The sample is tested in a lab to see if it is cancer. Testing is done by doctors who specialize in analyzing blood and body tissue, called pathologists. Other special tests give more details about the tumor. Your healthcare team uses this information to make a treatment plan.
Treatment
Treatment for solitary fibrous tumors often involves surgery. Other treatments may include radiation therapy, chemotherapy and targeted therapy.
Surgery
Most often, surgery is the only treatment needed for a solitary fibrous tumor. Surgeons remove the tumor and a small amount of healthy tissue around it. The type of operation used to remove a solitary fibrous tumor depends on where the tumor is in the body.

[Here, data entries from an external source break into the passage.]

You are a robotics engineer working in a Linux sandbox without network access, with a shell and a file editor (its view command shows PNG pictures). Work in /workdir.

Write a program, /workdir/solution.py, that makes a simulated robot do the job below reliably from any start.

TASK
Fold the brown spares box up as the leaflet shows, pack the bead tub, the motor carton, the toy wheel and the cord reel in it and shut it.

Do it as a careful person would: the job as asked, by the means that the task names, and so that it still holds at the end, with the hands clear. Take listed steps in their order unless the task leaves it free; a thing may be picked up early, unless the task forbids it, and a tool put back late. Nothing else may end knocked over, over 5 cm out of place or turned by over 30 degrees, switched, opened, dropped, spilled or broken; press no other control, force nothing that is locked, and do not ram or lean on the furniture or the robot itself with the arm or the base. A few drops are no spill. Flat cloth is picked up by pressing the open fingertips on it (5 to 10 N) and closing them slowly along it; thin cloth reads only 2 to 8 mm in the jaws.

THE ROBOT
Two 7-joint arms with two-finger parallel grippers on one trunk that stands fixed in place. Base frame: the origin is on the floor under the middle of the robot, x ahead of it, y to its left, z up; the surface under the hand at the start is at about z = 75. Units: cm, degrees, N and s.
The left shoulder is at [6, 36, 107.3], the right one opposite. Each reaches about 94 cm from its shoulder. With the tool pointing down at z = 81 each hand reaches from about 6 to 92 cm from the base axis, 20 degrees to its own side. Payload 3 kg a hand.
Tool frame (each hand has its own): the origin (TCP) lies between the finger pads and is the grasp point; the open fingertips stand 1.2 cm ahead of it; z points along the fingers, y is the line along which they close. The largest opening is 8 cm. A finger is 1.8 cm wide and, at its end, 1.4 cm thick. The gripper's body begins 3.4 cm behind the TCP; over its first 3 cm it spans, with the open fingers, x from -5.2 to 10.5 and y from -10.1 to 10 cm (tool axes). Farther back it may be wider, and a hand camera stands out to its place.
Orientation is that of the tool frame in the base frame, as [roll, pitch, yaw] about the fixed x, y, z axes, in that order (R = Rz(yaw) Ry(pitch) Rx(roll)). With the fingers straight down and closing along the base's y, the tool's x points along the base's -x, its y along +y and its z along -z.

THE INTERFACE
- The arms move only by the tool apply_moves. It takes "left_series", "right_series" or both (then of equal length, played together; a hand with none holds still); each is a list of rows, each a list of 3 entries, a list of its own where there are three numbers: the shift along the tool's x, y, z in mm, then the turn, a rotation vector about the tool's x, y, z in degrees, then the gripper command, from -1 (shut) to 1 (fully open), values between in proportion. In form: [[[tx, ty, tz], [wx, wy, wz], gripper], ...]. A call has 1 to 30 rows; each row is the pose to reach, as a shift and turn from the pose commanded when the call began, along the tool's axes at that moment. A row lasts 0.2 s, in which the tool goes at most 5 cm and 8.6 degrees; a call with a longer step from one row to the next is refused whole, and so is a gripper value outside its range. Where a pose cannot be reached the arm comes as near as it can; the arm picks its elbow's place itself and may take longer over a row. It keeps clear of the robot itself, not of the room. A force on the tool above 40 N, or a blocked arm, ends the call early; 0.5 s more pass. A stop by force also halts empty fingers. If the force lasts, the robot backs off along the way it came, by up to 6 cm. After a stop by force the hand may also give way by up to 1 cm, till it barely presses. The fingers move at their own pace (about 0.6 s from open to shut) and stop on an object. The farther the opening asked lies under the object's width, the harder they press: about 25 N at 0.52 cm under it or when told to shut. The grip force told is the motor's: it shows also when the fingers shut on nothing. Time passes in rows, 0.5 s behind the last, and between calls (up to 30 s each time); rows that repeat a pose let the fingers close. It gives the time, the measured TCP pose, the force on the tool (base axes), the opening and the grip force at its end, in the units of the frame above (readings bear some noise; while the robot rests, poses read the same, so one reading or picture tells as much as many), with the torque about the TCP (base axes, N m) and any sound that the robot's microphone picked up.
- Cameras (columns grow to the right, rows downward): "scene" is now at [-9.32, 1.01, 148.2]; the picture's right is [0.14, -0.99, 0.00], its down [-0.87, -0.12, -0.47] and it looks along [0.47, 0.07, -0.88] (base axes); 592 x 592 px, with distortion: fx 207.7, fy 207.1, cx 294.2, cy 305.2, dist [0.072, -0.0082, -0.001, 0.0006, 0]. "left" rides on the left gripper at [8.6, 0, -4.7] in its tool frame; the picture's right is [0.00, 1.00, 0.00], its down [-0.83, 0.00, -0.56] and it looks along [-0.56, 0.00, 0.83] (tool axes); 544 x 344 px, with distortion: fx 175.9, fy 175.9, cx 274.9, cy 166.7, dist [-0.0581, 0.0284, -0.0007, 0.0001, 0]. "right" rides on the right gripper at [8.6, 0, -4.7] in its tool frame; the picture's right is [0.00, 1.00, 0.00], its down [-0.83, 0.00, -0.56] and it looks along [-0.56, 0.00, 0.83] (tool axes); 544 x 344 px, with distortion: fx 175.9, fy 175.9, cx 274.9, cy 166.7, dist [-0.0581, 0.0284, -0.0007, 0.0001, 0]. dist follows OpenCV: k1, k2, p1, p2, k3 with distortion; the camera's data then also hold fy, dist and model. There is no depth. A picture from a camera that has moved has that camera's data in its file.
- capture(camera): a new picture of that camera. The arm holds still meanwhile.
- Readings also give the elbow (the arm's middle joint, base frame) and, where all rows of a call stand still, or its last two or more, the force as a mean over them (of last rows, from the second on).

Other treatments might be used after surgery to lower the risk that the tumor will come back. These other treatments might include radiation therapy or chemotherapy.
Radiation therapy
Radiation therapy uses powerful energy beams to kill tumor cells. The energy can come from X-rays, protons or other sources. During radiation therapy, you lie on a table while a machine moves around you. The machine directs radiation to precise points on your body.
Radiation therapy might be used before or after surgery to lower the risk that the solitary fibrous tumor will come back. Sometimes radiation therapy is used instead of surgery. This might happen if the tumor is in a location that is not safe to do surgery.
Chemotherapy
Chemotherapy uses strong medicines to kill tumor cells. For a solitary fibrous tumor, chemotherapy might be used if the tumor has spread or can't be removed with surgery.
Targeted therapy
Targeted therapy uses medicines that attack specific chemicals in the tumor cells. By blocking these chemicals, targeted treatments can kill tumor cells. Targeted therapy might be used if a solitary fibrous tumor has spread to other parts of the body.
Preparing for your appointment
Make an appointment with a doctor or other healthcare professional if you have any symptoms that worry you. If your health professional thinks you might have a solitary fibrous tumor, you will likely be referred to a specialist. Specialists who care for people with solitary fibrous tumors include:
- Cancer doctors, called medical oncologists.
- Surgeons who operate on the lungs and chest, called thoracic surgeons.
- Surgeons who operate on the brain and nerves, called neurosurgeons.
- Surgeons who operate on the abdomen, called general surgeons.
Appointments can be short and being prepared can help. Here's some information that may help you get ready.
What you can do
When you make the appointment, ask if there's anything you need to do in advance, such as fasting before having a specific test.
Make a list of:
- Your symptoms, including any that seem unrelated to the reason for your appointment.
- Key personal information, including major stresses, recent life changes and family medical history.
- All medications, vitamins or other supplements you take, including the doses.
- Questions to ask your doctor.
Take a family member or friend along, if possible, to help you remember the information you're given.
For solitary fibrous tumors, some basic questions to ask your doctor include:
- Do I need more tests?
- What are my treatment options?
- What are the potential risks for these treatment options?
- Do any of the treatments keep the tumor from growing back?
- Can I have a copy of my pathology report?
- How much time can I take to consider my treatment options?
- Are there brochures or other printed materials that I can take with me? What websites do you recommend?
- What would happen if I choose not to have treatment?
Don't hesitate to ask other questions.
What to expect from your doctor
Your healthcare professional may ask questions about your symptoms, such as:
- When did your symptoms begin?
- Have your symptoms been continuous or occasional?
- How severe are your symptoms?
- What, if anything, seems to improve your symptoms?
- What, if anything, appears to worsen your symptoms?